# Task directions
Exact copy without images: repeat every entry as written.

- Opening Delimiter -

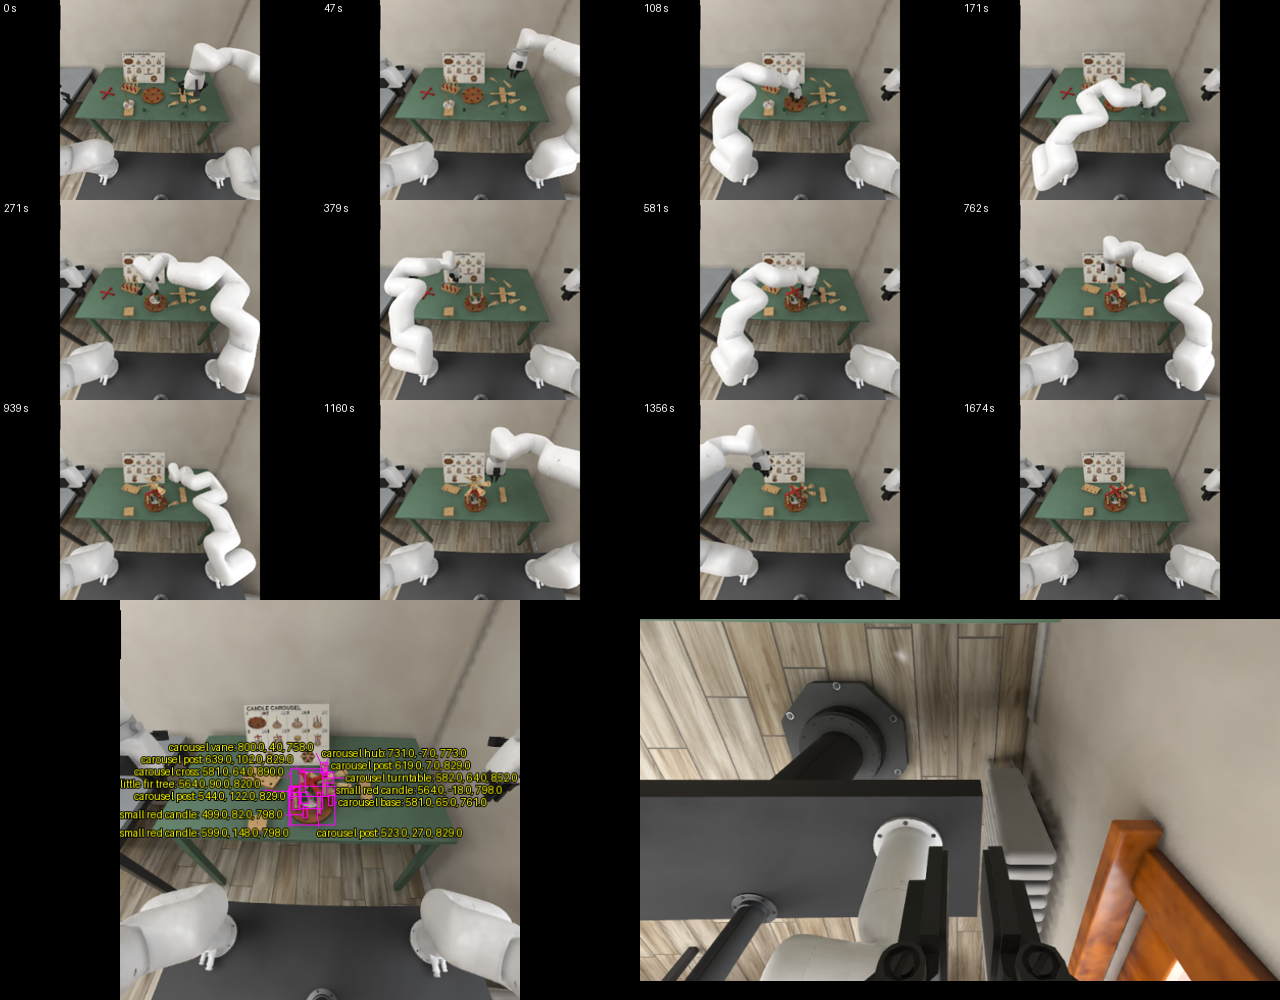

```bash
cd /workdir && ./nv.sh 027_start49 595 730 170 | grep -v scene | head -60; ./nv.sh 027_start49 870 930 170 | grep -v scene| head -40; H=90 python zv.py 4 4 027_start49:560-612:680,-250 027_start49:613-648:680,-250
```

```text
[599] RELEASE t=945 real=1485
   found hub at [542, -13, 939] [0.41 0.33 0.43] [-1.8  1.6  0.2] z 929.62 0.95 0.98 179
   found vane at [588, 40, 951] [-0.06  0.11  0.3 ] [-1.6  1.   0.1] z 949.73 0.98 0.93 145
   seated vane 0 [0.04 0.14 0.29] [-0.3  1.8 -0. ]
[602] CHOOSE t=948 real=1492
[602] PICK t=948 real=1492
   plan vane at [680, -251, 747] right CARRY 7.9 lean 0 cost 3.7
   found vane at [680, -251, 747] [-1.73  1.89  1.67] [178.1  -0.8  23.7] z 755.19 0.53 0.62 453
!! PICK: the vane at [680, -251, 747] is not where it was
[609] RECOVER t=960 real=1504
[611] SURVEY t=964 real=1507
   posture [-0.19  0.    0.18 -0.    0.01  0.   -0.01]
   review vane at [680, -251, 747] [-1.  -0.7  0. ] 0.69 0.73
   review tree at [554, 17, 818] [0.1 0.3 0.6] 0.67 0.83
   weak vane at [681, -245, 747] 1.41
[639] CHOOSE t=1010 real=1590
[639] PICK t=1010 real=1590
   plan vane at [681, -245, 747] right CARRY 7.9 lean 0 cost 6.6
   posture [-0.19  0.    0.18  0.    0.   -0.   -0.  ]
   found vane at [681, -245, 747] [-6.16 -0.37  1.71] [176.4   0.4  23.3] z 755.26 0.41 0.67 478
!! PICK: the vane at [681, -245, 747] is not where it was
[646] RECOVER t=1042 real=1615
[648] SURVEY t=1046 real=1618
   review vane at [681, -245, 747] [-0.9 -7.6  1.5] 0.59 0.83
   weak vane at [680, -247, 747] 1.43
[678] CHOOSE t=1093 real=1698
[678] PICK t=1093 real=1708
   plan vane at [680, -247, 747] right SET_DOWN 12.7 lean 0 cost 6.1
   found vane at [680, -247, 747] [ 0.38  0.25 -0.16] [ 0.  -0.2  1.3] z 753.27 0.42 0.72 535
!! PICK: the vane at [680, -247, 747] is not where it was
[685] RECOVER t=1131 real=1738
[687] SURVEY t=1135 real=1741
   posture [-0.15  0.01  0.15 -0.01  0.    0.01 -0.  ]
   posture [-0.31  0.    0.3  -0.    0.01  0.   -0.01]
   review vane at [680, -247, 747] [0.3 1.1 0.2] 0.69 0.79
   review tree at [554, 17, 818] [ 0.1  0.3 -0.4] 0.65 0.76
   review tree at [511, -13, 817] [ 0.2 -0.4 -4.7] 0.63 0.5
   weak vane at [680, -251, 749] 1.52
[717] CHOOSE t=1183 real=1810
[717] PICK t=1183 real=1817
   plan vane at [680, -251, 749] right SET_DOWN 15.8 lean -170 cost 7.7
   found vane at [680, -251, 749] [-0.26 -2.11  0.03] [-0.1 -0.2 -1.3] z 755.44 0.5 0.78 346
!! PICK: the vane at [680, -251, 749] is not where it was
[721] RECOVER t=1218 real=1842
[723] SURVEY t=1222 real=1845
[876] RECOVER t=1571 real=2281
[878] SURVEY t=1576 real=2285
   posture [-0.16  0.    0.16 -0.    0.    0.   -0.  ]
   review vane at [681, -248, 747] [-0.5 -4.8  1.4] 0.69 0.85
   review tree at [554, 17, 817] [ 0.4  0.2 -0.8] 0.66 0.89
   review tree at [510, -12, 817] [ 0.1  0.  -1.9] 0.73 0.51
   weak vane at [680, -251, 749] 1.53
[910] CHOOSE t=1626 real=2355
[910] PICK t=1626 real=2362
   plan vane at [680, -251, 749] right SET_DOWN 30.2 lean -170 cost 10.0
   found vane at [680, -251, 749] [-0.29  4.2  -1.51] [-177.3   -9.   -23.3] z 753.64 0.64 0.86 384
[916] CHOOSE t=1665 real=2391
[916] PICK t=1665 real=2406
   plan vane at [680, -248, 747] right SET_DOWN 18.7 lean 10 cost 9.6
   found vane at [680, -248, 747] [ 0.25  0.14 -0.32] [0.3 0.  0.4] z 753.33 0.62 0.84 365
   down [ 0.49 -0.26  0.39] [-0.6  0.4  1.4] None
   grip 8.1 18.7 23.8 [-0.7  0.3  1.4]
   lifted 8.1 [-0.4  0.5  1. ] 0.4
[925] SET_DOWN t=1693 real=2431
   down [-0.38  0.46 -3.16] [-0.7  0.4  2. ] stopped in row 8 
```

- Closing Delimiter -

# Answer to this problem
```bash
cd /workdir && ./nv.sh 027_start49 595 730 170 | grep -v scene | head -60; ./nv.sh 027_start49 870 930 170 | grep -v scene| head -40; H=90 python zv.py 4 4 027_start49:560-612:680,-250 027_start49:613-648:680,-250
```

```text
[599] RELEASE t=945 real=1485
   found hub at [542, -13, 939] [0.41 0.33 0.43] [-1.8  1.6  0.2] z 929.62 0.95 0.98 179
   found vane at [588, 40, 951] [-0.06  0.11  0.3 ] [-1.6  1.   0.1] z 949.73 0.98 0.93 145
   seated vane 0 [0.04 0.14 0.29] [-0.3  1.8 -0. ]
[602] CHOOSE t=948 real=1492
[602] PICK t=948 real=1492
   plan vane at [680, -251, 747] right CARRY 7.9 lean 0 cost 3.7
   found vane at [680, -251, 747] [-1.73  1.89  1.67] [178.1  -0.8  23.7] z 755.19 0.53 0.62 453
!! PICK: the vane at [680, -251, 747] is not where it was
[609] RECOVER t=960 real=1504
[611] SURVEY t=964 real=1507
   posture [-0.19  0.    0.18 -0.    0.01  0.   -0.01]
   review vane at [680, -251, 747] [-1.  -0.7  0. ] 0.69 0.73
   review tree at [554, 17, 818] [0.1 0.3 0.6] 0.67 0.83
   weak vane at [681, -245, 747] 1.41
[639] CHOOSE t=1010 real=1590
[639] PICK t=1010 real=1590
   plan vane at [681, -245, 747] right CARRY 7.9 lean 0 cost 6.6
   posture [-0.19  0.    0.18  0.    0.   -0.   -0.  ]
   found vane at [681, -245, 747] [-6.16 -0.37  1.71] [176.4   0.4  23.3] z 755.26 0.41 0.67 478
!! PICK: the vane at [681, -245, 747] is not where it was
[646] RECOVER t=1042 real=1615
[648] SURVEY t=1046 real=1618
   review vane at [681, -245, 747] [-0.9 -7.6  1.5] 0.59 0.83
   weak vane at [680, -247, 747] 1.43
[678] CHOOSE t=1093 real=1698
[678] PICK t=1093 real=1708
   plan vane at [680, -247, 747] right SET_DOWN 12.7 lean 0 cost 6.1
   found vane at [680, -247, 747] [ 0.38  0.25 -0.16] [ 0.  -0.2  1.3] z 753.27 0.42 0.72 535
!! PICK: the vane at [680, -247, 747] is not where it was
[685] RECOVER t=1131 real=1738
[687] SURVEY t=1135 real=1741
   posture [-0.15  0.01  0.15 -0.01  0.    0.01 -0.  ]
   posture [-0.31  0.    0.3  -0.    0.01  0.   -0.01]
   review vane at [680, -247, 747] [0.3 1.1 0.2] 0.69 0.79
   review tree at [554, 17, 818] [ 0.1  0.3 -0.4] 0.65 0.76
   review tree at [511, -13, 817] [ 0.2 -0.4 -4.7] 0.63 0.5
   weak vane at [680, -251, 749] 1.52
[717] CHOOSE t=1183 real=1810
[717] PICK t=1183 real=1817
   plan vane at [680, -251, 749] right SET_DOWN 15.8 lean -170 cost 7.7
   found vane at [680, -251, 749] [-0.26 -2.11  0.03] [-0.1 -0.2 -1.3] z 755.44 0.5 0.78 346
!! PICK: the vane at [680, -251, 749] is not where it was
[721] RECOVER t=1218 real=1842
[723] SURVEY t=1222 real=1845
[876] RECOVER t=1571 real=2281
[878] SURVEY t=1576 real=2285
   posture [-0.16  0.    0.16 -0.    0.    0.   -0.  ]
   review vane at [681, -248, 747] [-0.5 -4.8  1.4] 0.69 0.85
   review tree at [554, 17, 817] [ 0.4  0.2 -0.8] 0.66 0.89
   review tree at [510, -12, 817] [ 0.1  0.  -1.9] 0.73 0.51
   weak vane at [680, -251, 749] 1.53
[910] CHOOSE t=1626 real=2355
[910] PICK t=1626 real=2362
   plan vane at [680, -251, 749] right SET_DOWN 30.2 lean -170 cost 10.0
   found vane at [680, -251, 749] [-0.29  4.2  -1.51] [-177.3   -9.   -23.3] z 753.64 0.64 0.86 384
[916] CHOOSE t=1665 real=2391
[916] PICK t=1665 real=2406
   plan vane at [680, -248, 747] right SET_DOWN 18.7 lean 10 cost 9.6
   found vane at [680, -248, 747] [ 0.25  0.14 -0.32] [0.3 0.  0.4] z 753.33 0.62 0.84 365
   down [ 0.49 -0.26  0.39] [-0.6  0.4  1.4] None
   grip 8.1 18.7 23.8 [-0.7  0.3  1.4]
   lifted 8.1 [-0.4  0.5  1. ] 0.4
[925] SET_DOWN t=1693 real=2431
   down [-0.38  0.46 -3.16] [-0.7  0.4  2. ] stopped in row 8 
```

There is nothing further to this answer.